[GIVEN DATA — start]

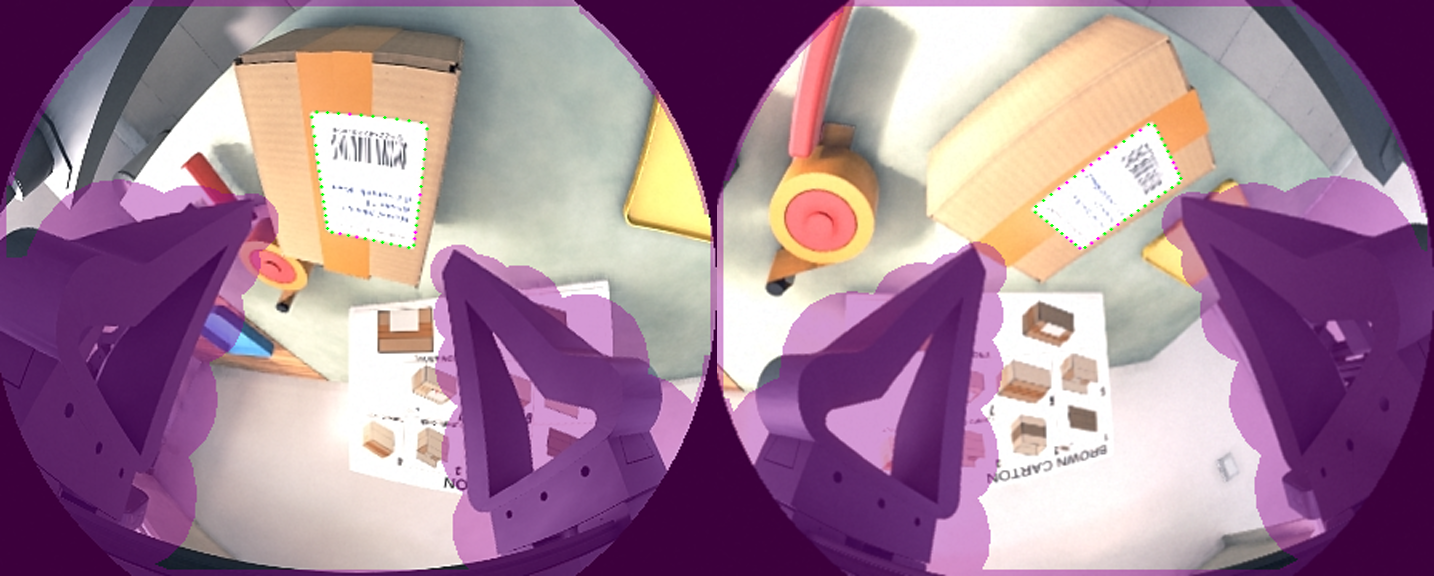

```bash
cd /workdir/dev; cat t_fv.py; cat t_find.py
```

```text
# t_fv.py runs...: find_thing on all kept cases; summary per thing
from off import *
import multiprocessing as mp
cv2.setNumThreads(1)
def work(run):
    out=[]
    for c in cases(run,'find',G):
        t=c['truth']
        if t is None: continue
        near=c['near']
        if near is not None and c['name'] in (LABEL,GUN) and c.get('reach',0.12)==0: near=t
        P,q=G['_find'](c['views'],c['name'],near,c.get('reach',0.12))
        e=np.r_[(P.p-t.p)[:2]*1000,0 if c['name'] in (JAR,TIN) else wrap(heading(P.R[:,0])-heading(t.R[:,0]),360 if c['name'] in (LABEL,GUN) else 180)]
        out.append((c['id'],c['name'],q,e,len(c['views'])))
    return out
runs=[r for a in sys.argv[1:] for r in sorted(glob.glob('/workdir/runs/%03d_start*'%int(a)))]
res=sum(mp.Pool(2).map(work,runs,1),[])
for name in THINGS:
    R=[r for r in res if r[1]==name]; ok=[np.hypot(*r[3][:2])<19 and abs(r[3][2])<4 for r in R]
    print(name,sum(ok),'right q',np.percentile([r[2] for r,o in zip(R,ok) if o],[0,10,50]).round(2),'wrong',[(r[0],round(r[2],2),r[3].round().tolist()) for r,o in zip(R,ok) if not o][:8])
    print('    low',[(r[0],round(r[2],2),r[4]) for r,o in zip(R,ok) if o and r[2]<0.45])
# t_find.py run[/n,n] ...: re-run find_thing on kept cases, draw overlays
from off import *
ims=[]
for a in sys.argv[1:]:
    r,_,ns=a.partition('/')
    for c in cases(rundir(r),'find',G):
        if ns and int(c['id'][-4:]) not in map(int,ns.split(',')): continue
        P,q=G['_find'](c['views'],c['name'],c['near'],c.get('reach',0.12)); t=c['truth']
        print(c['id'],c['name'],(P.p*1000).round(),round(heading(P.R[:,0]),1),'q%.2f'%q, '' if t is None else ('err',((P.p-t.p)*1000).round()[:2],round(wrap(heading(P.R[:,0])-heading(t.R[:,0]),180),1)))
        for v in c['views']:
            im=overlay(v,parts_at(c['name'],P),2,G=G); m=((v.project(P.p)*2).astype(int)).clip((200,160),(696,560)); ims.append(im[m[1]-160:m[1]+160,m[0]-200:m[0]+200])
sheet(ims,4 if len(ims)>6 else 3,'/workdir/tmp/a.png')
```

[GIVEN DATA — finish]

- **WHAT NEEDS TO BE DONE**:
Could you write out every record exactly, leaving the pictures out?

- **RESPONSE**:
```bash
cd /workdir/dev; cat t_fv.py; cat t_find.py
```

```text
# t_fv.py runs...: find_thing on all kept cases; summary per thing
from off import *
import multiprocessing as mp
cv2.setNumThreads(1)
def work(run):
    out=[]
    for c in cases(run,'find',G):
        t=c['truth']
        if t is None: continue
        near=c['near']
        if near is not None and c['name'] in (LABEL,GUN) and c.get('reach',0.12)==0: near=t
        P,q=G['_find'](c['views'],c['name'],near,c.get('reach',0.12))
        e=np.r_[(P.p-t.p)[:2]*1000,0 if c['name'] in (JAR,TIN) else wrap(heading(P.R[:,0])-heading(t.R[:,0]),360 if c['name'] in (LABEL,GUN) else 180)]
        out.append((c['id'],c['name'],q,e,len(c['views'])))
    return out
runs=[r for a in sys.argv[1:] for r in sorted(glob.glob('/workdir/runs/%03d_start*'%int(a)))]
res=sum(mp.Pool(2).map(work,runs,1),[])
for name in THINGS:
    R=[r for r in res if r[1]==name]; ok=[np.hypot(*r[3][:2])<19 and abs(r[3][2])<4 for r in R]
    print(name,sum(ok),'right q',np.percentile([r[2] for r,o in zip(R,ok) if o],[0,10,50]).round(2),'wrong',[(r[0],round(r[2],2),r[3].round().tolist()) for r,o in zip(R,ok) if not o][:8])
    print('    low',[(r[0],round(r[2],2),r[4]) for r,o in zip(R,ok) if o and r[2]<0.45])
# t_find.py run[/n,n] ...: re-run find_thing on kept cases, draw overlays
from off import *
ims=[]
for a in sys.argv[1:]:
    r,_,ns=a.partition('/')
    for c in cases(rundir(r),'find',G):
        if ns and int(c['id'][-4:]) not in map(int,ns.split(',')): continue
        P,q=G['_find'](c['views'],c['name'],c['near'],c.get('reach',0.12)); t=c['truth']
        print(c['id'],c['name'],(P.p*1000).round(),round(heading(P.R[:,0]),1),'q%.2f'%q, '' if t is None else ('err',((P.p-t.p)*1000).round()[:2],round(wrap(heading(P.R[:,0])-heading(t.R[:,0]),180),1)))
        for v in c['views']:
            im=overlay(v,parts_at(c['name'],P),2,G=G); m=((v.project(P.p)*2).astype(int)).clip((200,160),(696,560)); ims.append(im[m[1]-160:m[1]+160,m[0]-200:m[0]+200])
sheet(ims,4 if len(ims)>6 else 3,'/workdir/tmp/a.png')
```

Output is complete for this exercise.